River hugged herself to him a bit more tightly. She'd wondered at times if that hadn't been the case. But his words had been at least partly directed at her, and he had meant them. Frankly, looking back on those days, she was a little embarrassed by herself. She'd been so headstrong, so feckless, and so very sure of herself. So very wrong and right at the same time.
"You don't need to pretend," he whispered.
"Yes I do," she replied.
He didn't answer. They both knew she was right.
They had dressed in silence, still avoiding one another's gaze. She had discarded the evening dress - it was stained and tattered beyond repair at this point - and had exchanged it for far more comfortable, though less flattering clothes than she usually donned on the TARDIS. He pretended not to notice, and headed back to the Control Room, probably to set course for a new destination. She knew it wouldn't be Earth.
What now?
She sat heavily back on the bed and ran a hand over her hair.
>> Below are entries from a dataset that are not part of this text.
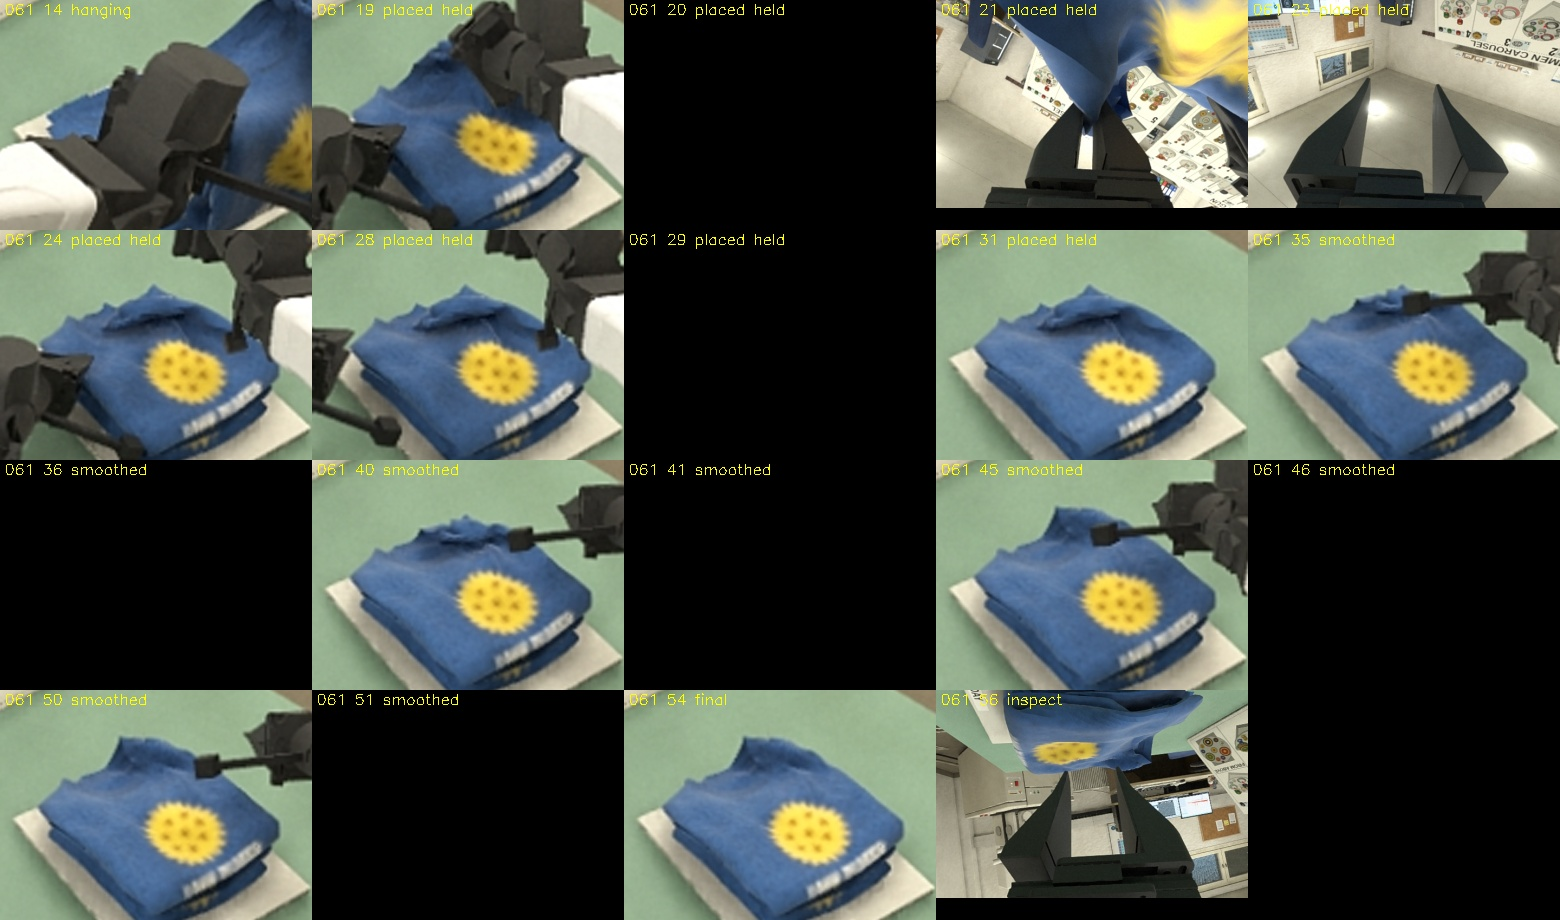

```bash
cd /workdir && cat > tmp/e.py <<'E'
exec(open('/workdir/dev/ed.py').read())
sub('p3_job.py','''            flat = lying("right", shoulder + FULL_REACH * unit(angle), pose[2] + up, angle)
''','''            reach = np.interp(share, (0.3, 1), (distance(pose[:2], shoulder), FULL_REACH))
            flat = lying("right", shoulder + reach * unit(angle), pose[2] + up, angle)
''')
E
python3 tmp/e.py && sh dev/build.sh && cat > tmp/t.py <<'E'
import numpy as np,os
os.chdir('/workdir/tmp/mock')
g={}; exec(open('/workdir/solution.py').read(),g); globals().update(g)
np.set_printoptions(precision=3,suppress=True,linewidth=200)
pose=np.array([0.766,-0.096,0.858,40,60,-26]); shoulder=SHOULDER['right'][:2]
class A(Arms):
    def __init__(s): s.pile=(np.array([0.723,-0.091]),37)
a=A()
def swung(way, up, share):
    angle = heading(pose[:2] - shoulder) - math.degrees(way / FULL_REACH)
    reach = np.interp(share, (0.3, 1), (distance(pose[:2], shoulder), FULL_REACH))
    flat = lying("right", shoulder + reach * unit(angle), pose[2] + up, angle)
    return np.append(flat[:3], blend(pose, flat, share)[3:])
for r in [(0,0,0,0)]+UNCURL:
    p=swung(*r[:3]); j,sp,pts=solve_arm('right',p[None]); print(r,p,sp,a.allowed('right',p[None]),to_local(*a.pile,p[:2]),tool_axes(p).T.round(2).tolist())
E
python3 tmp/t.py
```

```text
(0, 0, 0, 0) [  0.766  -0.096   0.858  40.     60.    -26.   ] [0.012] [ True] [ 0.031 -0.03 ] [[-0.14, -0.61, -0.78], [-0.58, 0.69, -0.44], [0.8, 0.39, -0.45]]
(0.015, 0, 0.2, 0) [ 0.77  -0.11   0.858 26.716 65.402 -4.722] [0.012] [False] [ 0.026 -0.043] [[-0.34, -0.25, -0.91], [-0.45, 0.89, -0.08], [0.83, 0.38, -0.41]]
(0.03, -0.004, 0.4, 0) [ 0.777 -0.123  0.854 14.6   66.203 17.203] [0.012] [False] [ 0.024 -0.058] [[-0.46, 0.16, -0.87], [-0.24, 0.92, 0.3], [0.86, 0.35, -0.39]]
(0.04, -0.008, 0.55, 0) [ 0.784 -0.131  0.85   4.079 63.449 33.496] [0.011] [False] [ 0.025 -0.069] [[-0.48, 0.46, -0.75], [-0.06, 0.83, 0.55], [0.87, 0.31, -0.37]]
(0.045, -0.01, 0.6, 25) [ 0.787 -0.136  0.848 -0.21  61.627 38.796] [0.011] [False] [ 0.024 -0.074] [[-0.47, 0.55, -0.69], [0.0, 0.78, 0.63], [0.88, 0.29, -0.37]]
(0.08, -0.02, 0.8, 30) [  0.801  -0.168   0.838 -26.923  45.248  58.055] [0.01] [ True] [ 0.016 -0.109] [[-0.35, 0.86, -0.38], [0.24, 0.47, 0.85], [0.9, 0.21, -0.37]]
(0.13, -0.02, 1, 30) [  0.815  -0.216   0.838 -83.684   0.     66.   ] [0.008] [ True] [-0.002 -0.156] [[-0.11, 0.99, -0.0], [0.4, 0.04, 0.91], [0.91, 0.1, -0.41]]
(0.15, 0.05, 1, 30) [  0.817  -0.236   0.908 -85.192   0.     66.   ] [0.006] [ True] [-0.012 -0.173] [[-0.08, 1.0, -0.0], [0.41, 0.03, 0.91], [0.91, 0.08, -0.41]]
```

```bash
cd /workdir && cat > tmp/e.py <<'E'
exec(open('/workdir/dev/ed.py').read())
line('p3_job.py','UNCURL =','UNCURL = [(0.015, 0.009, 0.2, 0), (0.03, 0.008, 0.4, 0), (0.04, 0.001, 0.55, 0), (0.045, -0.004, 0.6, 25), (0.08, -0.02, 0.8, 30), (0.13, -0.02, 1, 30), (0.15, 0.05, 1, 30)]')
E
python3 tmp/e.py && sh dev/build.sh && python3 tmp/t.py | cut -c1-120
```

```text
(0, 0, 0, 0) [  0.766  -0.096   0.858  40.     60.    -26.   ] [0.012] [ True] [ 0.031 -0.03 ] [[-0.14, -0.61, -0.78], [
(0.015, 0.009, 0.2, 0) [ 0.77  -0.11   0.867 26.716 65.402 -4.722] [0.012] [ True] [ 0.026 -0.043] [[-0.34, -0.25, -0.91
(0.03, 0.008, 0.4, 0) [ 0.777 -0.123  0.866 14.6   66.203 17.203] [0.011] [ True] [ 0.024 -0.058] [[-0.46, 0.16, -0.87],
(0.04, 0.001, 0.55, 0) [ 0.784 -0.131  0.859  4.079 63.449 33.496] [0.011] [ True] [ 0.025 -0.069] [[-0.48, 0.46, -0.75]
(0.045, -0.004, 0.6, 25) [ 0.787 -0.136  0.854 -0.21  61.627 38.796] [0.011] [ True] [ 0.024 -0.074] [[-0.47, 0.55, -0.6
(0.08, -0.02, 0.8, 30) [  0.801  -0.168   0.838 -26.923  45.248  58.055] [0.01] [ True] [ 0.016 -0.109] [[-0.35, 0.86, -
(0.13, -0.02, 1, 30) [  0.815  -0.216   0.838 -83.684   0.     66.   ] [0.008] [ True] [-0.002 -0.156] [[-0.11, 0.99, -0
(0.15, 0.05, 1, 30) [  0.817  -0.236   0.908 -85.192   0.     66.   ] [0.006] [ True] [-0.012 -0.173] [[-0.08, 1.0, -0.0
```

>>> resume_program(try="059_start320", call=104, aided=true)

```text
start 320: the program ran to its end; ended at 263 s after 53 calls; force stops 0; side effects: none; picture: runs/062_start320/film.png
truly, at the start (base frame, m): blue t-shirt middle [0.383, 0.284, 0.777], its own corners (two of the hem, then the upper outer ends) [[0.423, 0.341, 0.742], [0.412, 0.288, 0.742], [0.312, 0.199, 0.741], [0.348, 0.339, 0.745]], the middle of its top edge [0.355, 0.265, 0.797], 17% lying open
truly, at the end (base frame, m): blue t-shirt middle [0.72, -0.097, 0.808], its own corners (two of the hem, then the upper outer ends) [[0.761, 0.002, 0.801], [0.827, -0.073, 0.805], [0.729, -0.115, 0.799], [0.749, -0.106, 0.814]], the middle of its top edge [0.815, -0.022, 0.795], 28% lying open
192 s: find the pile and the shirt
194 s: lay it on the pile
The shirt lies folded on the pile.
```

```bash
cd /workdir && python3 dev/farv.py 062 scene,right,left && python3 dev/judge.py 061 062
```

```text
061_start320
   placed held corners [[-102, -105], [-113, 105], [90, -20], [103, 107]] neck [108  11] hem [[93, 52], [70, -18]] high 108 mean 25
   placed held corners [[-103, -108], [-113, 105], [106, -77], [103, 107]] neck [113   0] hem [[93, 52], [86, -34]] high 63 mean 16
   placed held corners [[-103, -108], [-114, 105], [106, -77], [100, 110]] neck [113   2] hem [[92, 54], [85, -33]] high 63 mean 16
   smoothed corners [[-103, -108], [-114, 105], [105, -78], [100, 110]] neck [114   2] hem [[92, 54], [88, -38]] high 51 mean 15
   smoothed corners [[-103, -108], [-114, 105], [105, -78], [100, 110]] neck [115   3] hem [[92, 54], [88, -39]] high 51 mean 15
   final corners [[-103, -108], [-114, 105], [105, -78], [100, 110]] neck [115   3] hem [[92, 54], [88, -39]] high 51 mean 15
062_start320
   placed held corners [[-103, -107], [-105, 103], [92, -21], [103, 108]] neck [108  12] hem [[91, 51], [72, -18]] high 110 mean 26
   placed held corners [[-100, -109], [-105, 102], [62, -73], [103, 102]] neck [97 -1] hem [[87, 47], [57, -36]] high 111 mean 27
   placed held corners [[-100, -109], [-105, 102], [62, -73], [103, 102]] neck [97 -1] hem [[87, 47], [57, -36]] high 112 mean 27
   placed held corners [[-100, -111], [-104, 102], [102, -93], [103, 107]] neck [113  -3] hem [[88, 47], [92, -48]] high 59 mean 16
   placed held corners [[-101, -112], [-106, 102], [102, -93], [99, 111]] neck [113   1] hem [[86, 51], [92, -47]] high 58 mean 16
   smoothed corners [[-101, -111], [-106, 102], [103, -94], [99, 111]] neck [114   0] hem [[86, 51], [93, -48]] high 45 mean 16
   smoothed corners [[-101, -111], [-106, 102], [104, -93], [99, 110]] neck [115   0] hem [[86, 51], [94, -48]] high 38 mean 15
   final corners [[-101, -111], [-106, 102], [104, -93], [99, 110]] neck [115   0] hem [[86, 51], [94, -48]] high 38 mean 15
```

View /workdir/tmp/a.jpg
It was a disaster, she knew, but she didn't have the energy at the moment to put it back to rights. No reasonable person would, after the day she'd had, but wasn't that just the point? She hadn't been a reasonable person, not where the Doctor was concerned, for a long time.
He'd given her an out just now. Had told her she could be herself, the woman who was both River Song and Melody Williams. In a way, those had been the only words she'd wanted him to say since they were both young and newly in love. But in the same breath, she'd rejected the idea. He needed the illusion - the infallible River persona. His stated desire to let her be a real person was an impulse of a moment. It wouldn't last.
River knew what she needed to do.
"So where to next?" she asked, standing at the top of the stairs looking down at him as he laconically twisted dials and pushed buttons.
He shrugged, clearly not in the mood to talk. That was fine. She had words enough for both of them.
"Stop," she said authoritatively as she came down the stairs. "Look at me."
He did, and the pain in his eyes took her breath away: pain for himself, for Amy and Rory. But mostly, in this moment, pain for her. Pain for what he thought he'd done to her. What he had done, if only by subconsciously encouraging her to make specific choices.
"I lie," she said, "all the time. You've always known that. This lie…it just happens to be a bit bigger than the others. The truth doesn't make things easier this time." He opened his mouth to reply, but she stopped him with a finger on his lips. "Let me finish. You need me to be the person you think I am because if I'm not then so many other things that you also need to believe start to crack and crumble. Why else would I have worked so hard for so long to keep you believing? Right now, for today, I'm going to be me – the real me. I'm not always wearing high heels, my hair isn't always perfectly styled, and I don't always have all of the answers. Today you get to see that. Tomorrow we aren't going to speak of this, and things will go back to the way they've always been. You decide from there where we go next."
She removed her hand from his mouth and held her breath as she waited for his reply.
"Okay," he whispered, and took her hand.
There were no further talks of promises kept or broken. No further talk of what was and wasn't real. There was just the two of them, loving each other as best they could as the universe changed around them.